When EVIL Messes with a Family of Blue, There’s No Other Choice Than Street Justice. “She Shoots Straight” reviewed! (88 Films / Blu-ray)

“She Shoots Straights” and She Never Misses! On Blu-ray Today!

A widowed mother has four daughters and one son whom all work for the Honk Kong national police, more specifically called the CID, Criminal Investigation Division.  Her only son, Huang Tsung-pao, marries another cop, a promising officer named Mina Kao who is quickly rising up the ranks between her supervisor husband and the superintendent.  One could say the Huang family bleeds a brotherhood and sisterhood of blue, but none of Tsung Pao’s sisters approve of Mina despite her being a colleague in arms with the belief she’s stealing their brother away from them and receiving special treatment and recognition from a flirting superintendent who has eyes for her.  When the investigation team tracks down a dangerous, transgressing gang of Vietnamese refugees planning on robbing a night club at gunpoint, Tsung Pao is tragically killed in the one of the tussles, leaving Tsung-pao’s sisters, wife, and mother to seek revenge-seeking justice before the killers flee the country.

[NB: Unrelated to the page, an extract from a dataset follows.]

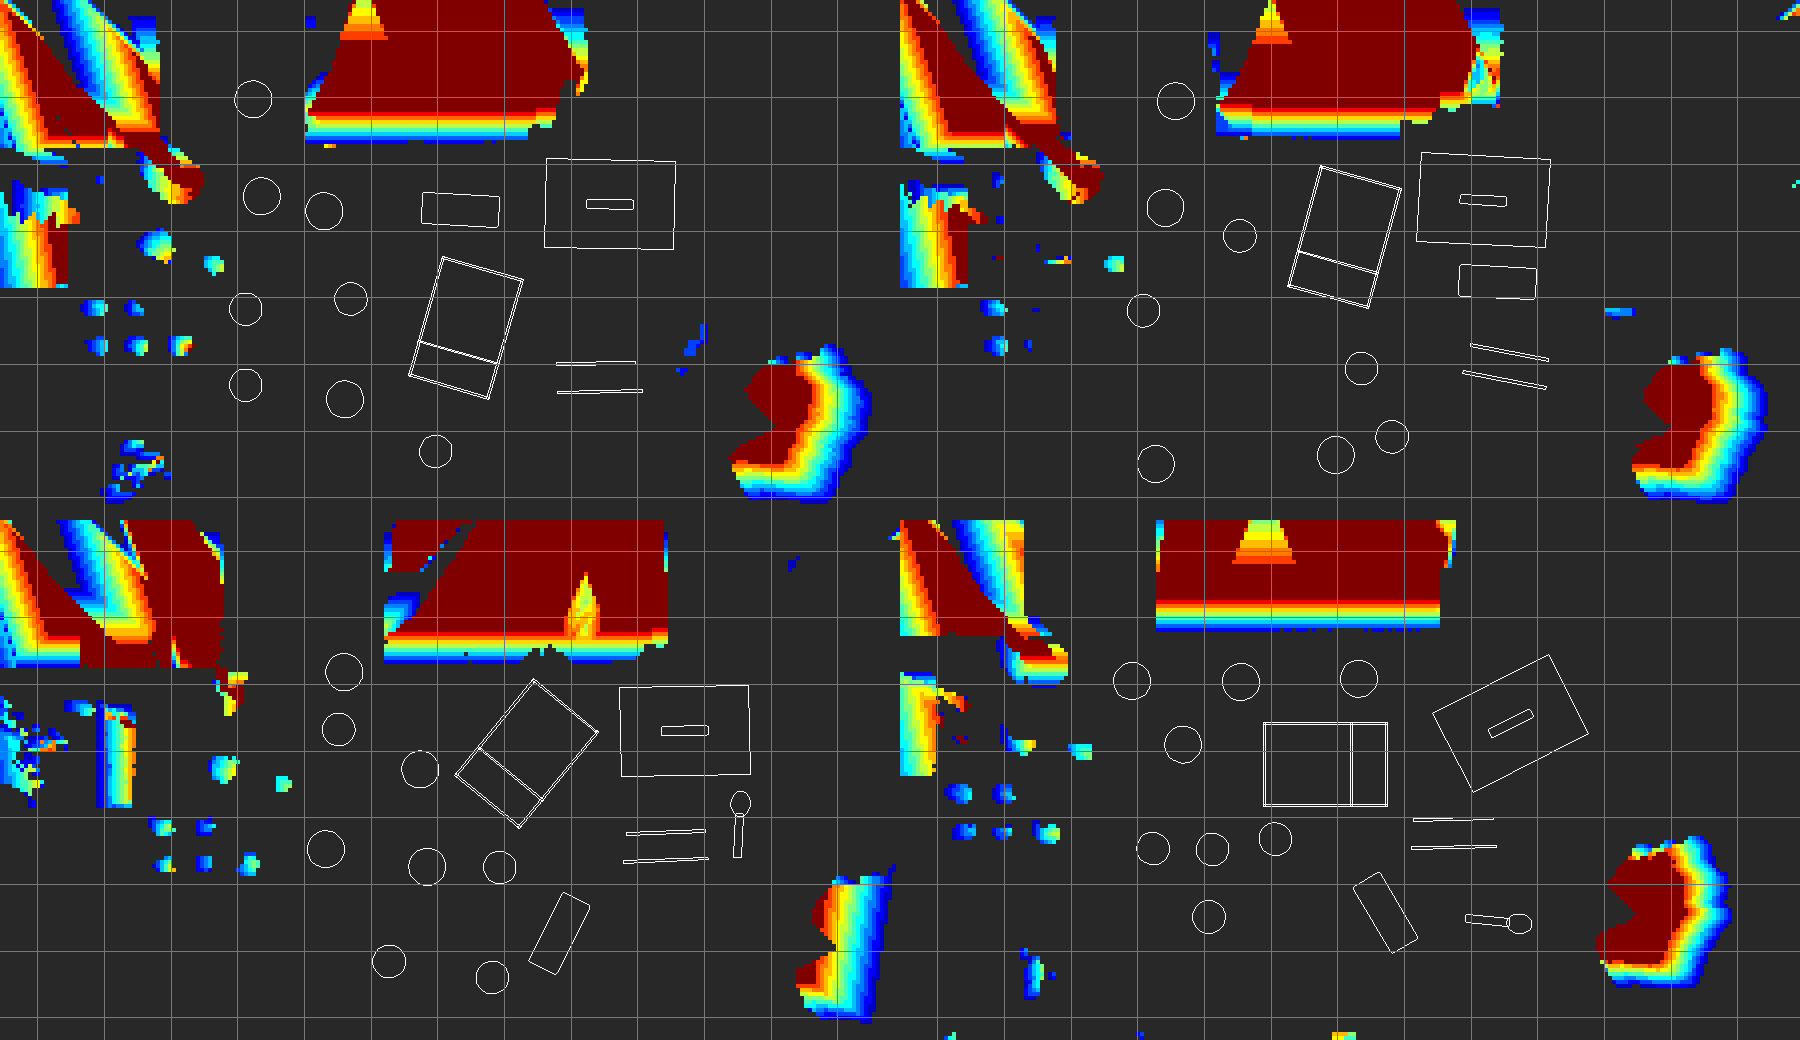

If you thought female-driven action films weren’t prevalent enough in the 1990s, 皇家女将,aka “She Shoots Straight,” aimed to prove that theory incorrect.  The Hong Kong production by “Yes, Madam!”) director Corey Yuen is nothing but women-in-action in this gun-fu actioner penned by Yuen, Kai-Chi Yuen (“Once Upon a Time in China”) and Barry Wong (“Mr. Vampire,” “Hard Boiled”).  The action dares with high wire acts that are kept grounded in reality but there’s plenty of intense hand-to-hand skirmishes made to be not only appear feasible on screen but awesomely cool while doing it.  Sunt coordinator and filmmaker Sammo Kam-Bo Hung, who we just covered as the stunt coordinator and second unit director in our review of Jean-Claude Van Damme’s “Knock Off,” produces the 1990 released venture to ensure palpable contact fighting with Pui-Wah Chan serving as co-producer and Leonard Ho serving as executive producer under the Sammo Kam-Bo Hung and Leonard Ho studio, Bo Ho Film Company.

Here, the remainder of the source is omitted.